When the circus (or Cirque du Soleil) comes to town: An inside look

Talk about an acrobatic exercise, we spoke with the person who oversees the set up at Prudential Center – not to mention the housing (and feeding) of the traveling crew

Michael Veilleux, the tour director of Corteo, the arena production from Cirque du Soleil, offers a laugh when asked the question: Yes, each of the 107 members of the never-ending traveling show gets their own hotel room.

The rooms, after all, really serve as temporary homes for the crew of this world-class production, which is on the road up to 46 weeks a year.

Of course, finding enough hotel rooms on each of the weeklong stops of Cirque du Soleil Corteo rarely is easy — and always is Veilleux’s first challenge of a new week.

“Finding hotels that are up to our standard is always a challenge,” he said.

Want to go?

Tickets can be purchased at Ticketmaster.com or at Prudential Center’s box office.

The schedule:

  • Thursday, 7:30 p.m.;
  • Friday, 7:30 p.m.;
  • Saturday, 3:30 and 7:30 p.m.;
  • Sunday, 1 p.m.

Feeding the crew? That’s another challenge — and one that Veilleux gladly delegates to the traveling team of chefs, who prepare meals daily.

“We have a catering manager who goes out and shops every morning,” he said. “We have 53 acrobats — and their body is their temple — so, it’s important that everything is fresh.”

So, don’t go scouring the local restaurants around the Prudential Center in Newark, if you’re hoping to get a glimpse of some of the world’s top acrobats — appearing in one of the world’s most dynamic shows.

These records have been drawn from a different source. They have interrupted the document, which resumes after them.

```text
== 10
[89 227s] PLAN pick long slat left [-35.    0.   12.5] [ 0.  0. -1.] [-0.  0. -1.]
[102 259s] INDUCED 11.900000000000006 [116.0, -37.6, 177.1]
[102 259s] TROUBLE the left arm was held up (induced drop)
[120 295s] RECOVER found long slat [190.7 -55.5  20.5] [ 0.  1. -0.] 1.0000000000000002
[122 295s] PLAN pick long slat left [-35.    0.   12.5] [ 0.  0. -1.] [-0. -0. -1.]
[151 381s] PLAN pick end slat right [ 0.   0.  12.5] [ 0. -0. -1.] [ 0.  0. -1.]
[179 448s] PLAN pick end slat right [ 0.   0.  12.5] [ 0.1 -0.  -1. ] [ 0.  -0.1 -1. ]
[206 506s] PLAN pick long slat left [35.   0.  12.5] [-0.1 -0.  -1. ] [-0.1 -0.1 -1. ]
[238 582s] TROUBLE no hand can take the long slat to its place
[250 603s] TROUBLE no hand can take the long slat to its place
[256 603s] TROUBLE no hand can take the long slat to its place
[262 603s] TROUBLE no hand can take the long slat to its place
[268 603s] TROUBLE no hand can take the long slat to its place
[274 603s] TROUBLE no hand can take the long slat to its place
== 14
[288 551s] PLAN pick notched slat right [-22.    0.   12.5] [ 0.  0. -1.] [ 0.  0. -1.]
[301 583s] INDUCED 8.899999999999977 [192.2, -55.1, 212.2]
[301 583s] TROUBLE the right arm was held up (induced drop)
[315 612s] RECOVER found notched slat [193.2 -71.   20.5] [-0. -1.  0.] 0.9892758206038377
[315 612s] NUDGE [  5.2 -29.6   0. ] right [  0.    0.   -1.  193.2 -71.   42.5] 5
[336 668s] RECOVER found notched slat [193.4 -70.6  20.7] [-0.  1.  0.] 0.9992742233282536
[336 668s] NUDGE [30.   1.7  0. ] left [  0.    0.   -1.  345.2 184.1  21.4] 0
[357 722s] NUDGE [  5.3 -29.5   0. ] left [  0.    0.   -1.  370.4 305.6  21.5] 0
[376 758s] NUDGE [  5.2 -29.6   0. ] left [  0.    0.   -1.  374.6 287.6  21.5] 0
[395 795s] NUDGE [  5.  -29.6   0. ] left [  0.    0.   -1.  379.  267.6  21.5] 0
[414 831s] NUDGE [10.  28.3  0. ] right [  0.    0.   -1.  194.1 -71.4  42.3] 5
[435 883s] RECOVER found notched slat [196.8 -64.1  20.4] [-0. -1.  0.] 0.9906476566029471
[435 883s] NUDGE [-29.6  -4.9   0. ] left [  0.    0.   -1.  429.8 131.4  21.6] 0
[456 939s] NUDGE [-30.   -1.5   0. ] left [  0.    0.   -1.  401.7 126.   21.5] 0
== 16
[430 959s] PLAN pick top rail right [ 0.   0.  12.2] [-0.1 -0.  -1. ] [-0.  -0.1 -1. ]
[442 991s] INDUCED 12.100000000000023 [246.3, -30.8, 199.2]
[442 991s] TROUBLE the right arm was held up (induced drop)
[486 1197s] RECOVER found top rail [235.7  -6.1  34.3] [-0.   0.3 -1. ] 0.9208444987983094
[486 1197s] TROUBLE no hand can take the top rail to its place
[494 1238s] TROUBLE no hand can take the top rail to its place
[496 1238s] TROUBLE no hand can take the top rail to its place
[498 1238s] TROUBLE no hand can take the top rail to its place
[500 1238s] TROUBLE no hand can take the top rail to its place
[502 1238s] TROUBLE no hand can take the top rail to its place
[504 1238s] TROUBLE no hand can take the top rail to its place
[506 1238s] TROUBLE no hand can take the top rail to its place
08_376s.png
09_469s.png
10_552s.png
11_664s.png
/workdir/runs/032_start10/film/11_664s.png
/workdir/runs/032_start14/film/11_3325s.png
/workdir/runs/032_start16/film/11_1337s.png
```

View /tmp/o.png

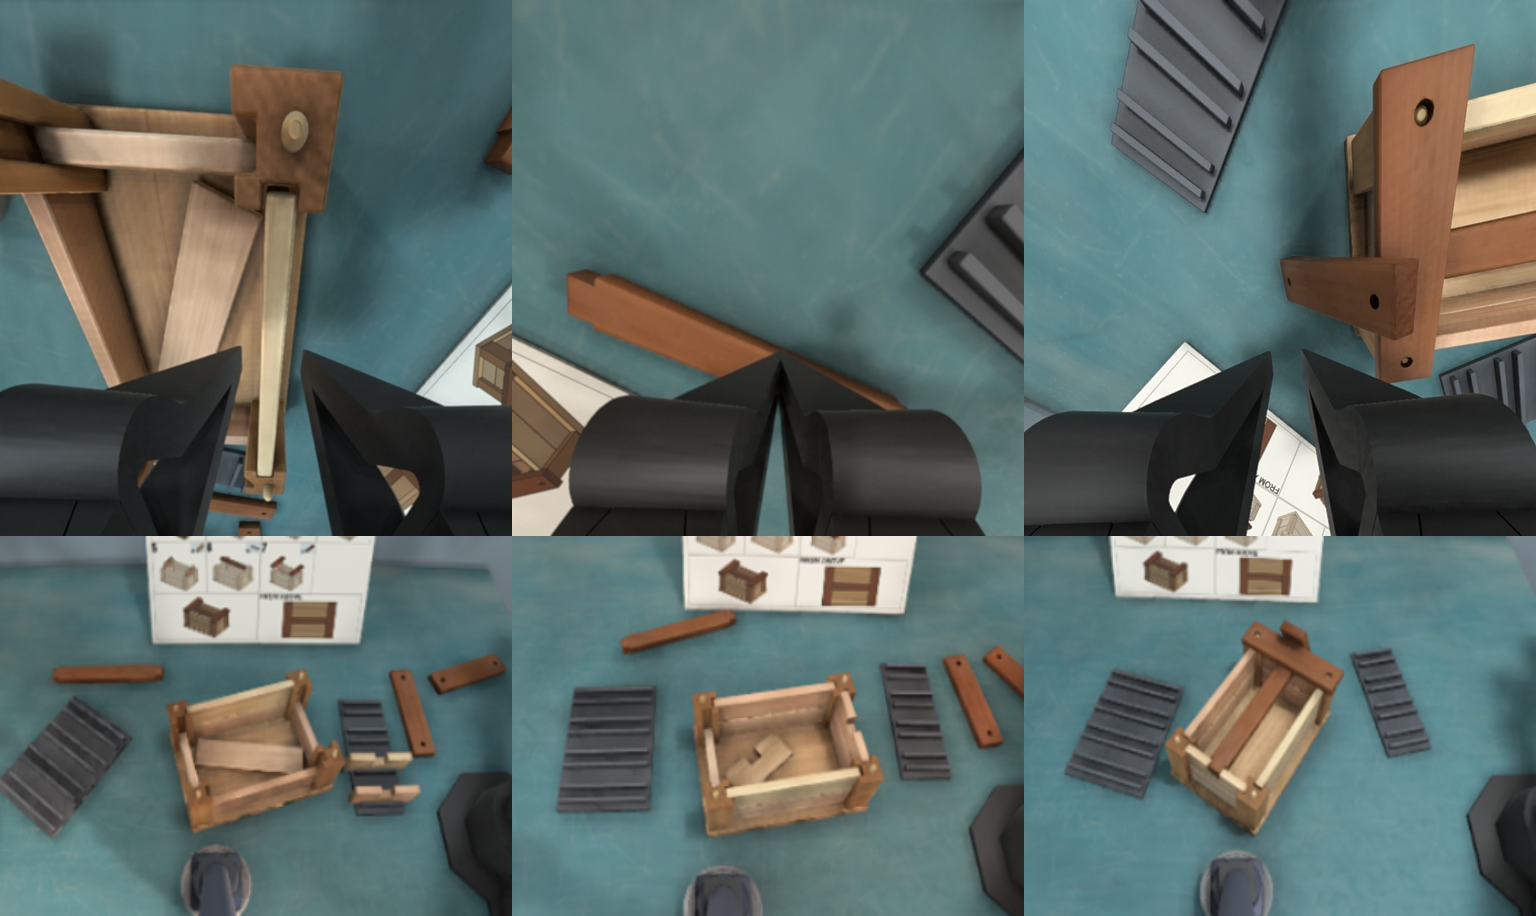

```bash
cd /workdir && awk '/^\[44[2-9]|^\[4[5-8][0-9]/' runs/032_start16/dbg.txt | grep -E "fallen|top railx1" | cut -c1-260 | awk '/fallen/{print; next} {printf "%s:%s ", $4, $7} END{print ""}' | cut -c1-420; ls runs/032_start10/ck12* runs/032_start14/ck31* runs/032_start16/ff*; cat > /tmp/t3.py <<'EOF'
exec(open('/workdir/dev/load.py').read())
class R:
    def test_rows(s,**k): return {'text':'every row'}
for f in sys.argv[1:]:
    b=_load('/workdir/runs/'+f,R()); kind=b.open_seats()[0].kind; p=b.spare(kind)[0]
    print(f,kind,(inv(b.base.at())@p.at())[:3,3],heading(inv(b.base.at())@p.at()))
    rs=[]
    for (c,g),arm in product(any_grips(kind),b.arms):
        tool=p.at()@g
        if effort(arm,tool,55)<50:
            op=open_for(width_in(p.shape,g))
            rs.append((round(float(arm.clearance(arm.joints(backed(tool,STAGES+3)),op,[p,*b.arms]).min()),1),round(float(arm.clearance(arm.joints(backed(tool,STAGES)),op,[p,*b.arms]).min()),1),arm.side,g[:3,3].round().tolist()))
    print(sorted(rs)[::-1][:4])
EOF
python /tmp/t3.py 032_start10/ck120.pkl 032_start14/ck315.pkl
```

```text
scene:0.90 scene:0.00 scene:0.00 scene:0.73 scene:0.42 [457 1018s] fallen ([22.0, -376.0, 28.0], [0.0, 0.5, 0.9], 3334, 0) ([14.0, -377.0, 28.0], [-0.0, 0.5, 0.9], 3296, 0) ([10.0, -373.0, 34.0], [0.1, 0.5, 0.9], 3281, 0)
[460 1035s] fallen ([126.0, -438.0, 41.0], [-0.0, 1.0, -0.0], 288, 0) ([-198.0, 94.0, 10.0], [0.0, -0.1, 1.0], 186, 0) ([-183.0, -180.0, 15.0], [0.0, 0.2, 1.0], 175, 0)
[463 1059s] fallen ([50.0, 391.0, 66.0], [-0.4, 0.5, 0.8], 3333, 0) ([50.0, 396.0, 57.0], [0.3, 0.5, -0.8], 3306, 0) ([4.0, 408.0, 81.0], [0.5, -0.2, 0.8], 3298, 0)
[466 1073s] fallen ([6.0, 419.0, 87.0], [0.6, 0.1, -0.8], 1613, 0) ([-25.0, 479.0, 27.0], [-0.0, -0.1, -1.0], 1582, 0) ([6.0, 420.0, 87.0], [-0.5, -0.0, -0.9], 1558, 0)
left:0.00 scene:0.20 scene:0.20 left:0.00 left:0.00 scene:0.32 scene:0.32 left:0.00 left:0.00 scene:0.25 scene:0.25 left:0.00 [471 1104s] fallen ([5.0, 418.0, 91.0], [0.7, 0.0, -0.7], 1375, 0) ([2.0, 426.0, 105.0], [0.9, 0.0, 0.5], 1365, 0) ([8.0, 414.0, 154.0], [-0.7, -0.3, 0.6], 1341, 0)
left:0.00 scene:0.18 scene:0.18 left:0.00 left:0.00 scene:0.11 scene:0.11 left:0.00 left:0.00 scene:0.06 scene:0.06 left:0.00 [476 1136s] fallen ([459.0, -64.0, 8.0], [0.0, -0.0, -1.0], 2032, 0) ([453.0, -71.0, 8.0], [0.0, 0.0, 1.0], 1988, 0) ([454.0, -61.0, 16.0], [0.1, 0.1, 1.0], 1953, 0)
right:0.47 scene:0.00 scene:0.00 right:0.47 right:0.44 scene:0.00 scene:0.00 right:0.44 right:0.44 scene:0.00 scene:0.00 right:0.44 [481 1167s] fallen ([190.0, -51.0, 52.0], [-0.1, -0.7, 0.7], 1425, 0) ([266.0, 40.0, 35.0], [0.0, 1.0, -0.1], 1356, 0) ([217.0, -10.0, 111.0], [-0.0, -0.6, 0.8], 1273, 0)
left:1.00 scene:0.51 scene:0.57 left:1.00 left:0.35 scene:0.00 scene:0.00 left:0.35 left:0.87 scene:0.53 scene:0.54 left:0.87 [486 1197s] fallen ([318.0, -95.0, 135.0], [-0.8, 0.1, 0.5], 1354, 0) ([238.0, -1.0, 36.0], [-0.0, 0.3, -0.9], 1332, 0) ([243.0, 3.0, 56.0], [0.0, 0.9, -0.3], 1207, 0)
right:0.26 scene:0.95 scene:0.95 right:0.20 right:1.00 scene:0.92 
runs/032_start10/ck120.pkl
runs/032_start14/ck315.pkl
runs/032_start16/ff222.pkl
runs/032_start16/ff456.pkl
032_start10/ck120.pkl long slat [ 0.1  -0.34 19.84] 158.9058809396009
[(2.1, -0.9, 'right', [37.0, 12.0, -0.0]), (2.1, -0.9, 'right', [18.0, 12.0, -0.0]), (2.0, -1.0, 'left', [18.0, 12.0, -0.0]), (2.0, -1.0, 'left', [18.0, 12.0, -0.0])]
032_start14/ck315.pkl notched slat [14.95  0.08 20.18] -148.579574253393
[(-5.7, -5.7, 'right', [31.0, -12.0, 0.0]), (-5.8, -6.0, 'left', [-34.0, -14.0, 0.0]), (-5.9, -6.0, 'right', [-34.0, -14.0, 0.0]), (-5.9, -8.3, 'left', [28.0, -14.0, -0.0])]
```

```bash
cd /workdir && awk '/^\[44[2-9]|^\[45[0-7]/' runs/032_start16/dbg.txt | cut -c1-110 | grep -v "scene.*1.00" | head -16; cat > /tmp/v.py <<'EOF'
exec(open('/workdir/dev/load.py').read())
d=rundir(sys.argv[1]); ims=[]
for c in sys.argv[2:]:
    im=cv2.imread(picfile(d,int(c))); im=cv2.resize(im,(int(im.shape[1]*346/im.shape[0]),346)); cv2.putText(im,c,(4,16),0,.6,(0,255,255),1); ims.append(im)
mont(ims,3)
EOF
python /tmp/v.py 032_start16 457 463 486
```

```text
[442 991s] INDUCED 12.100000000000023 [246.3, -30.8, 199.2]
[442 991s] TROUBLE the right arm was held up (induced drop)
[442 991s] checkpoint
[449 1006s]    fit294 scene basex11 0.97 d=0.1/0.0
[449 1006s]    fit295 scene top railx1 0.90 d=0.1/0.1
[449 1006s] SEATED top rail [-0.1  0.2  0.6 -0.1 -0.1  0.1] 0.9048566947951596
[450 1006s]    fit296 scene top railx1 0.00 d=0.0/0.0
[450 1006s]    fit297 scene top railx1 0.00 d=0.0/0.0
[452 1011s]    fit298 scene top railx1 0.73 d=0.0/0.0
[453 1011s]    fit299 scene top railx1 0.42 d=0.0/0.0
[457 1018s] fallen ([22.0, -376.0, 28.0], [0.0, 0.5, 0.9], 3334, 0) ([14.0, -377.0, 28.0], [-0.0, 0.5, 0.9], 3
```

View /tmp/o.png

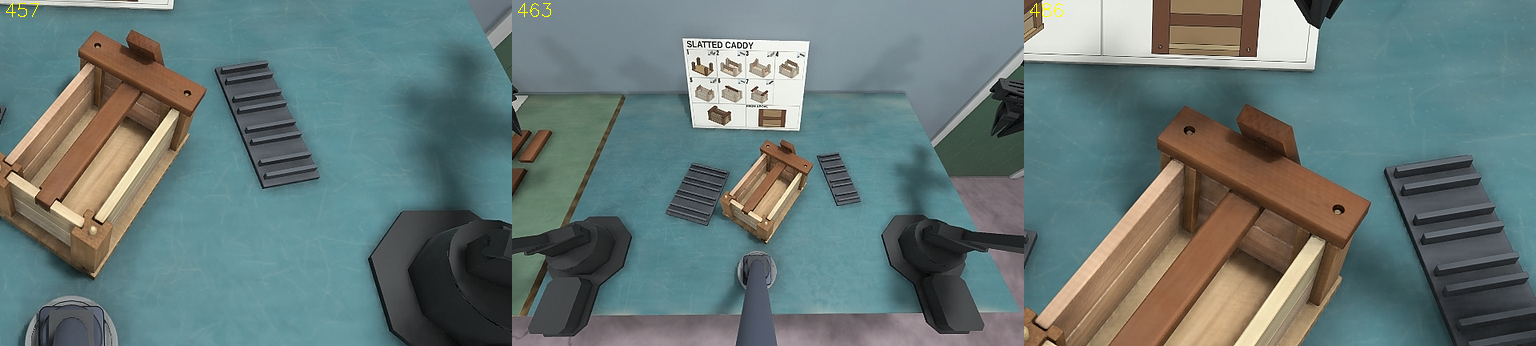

They’ll be on display, starting Thursday night — the first of a four-day, five-show performance (two on Saturday) at the Prudential Center.

The show — which has been seen by more than 10 million spectators in 20 countries on four continents since it debuted in 2005 — is a choreographed marvel. So is the logistics of going from city-to-city with 22 trucks of equipment.

Being that New Jersey is a hotspot for logistical maneuvering, we thought it would be fun to find out just what happens when the circus comes to town. And who better to speak with than Veilleux, who has been with the arena program since its inception — and with Cirque du Soleil since 1998.

Here’s a look at our talk with Veilleux, edited for space and clarity.

ROI-NJ: How do you do this setup and tear down, week after week?

About the show

Corteo, which means cortege in Italian, is a joyous procession, a festive parade imagined by a clown. The show brings together the passion of the actor with the grace and power of the acrobat to plunge the audience into a theatrical world of fun, comedy and spontaneity situated in a mysterious space between heaven and earth.

The clown pictures his own funeral taking place in a carnival atmosphere, watched over by quietly caring angels. Juxtaposing the large with the small, the ridiculous with the tragic and the magic of perfection with the charm of imperfection, the show highlights the strength and fragility of the clown, as well as his wisdom and kindness, to illustrate the portion of humanity that is within each of us. The music turns lyrical and playful, carrying Corteo through a timeless celebration in which illusion teases reality.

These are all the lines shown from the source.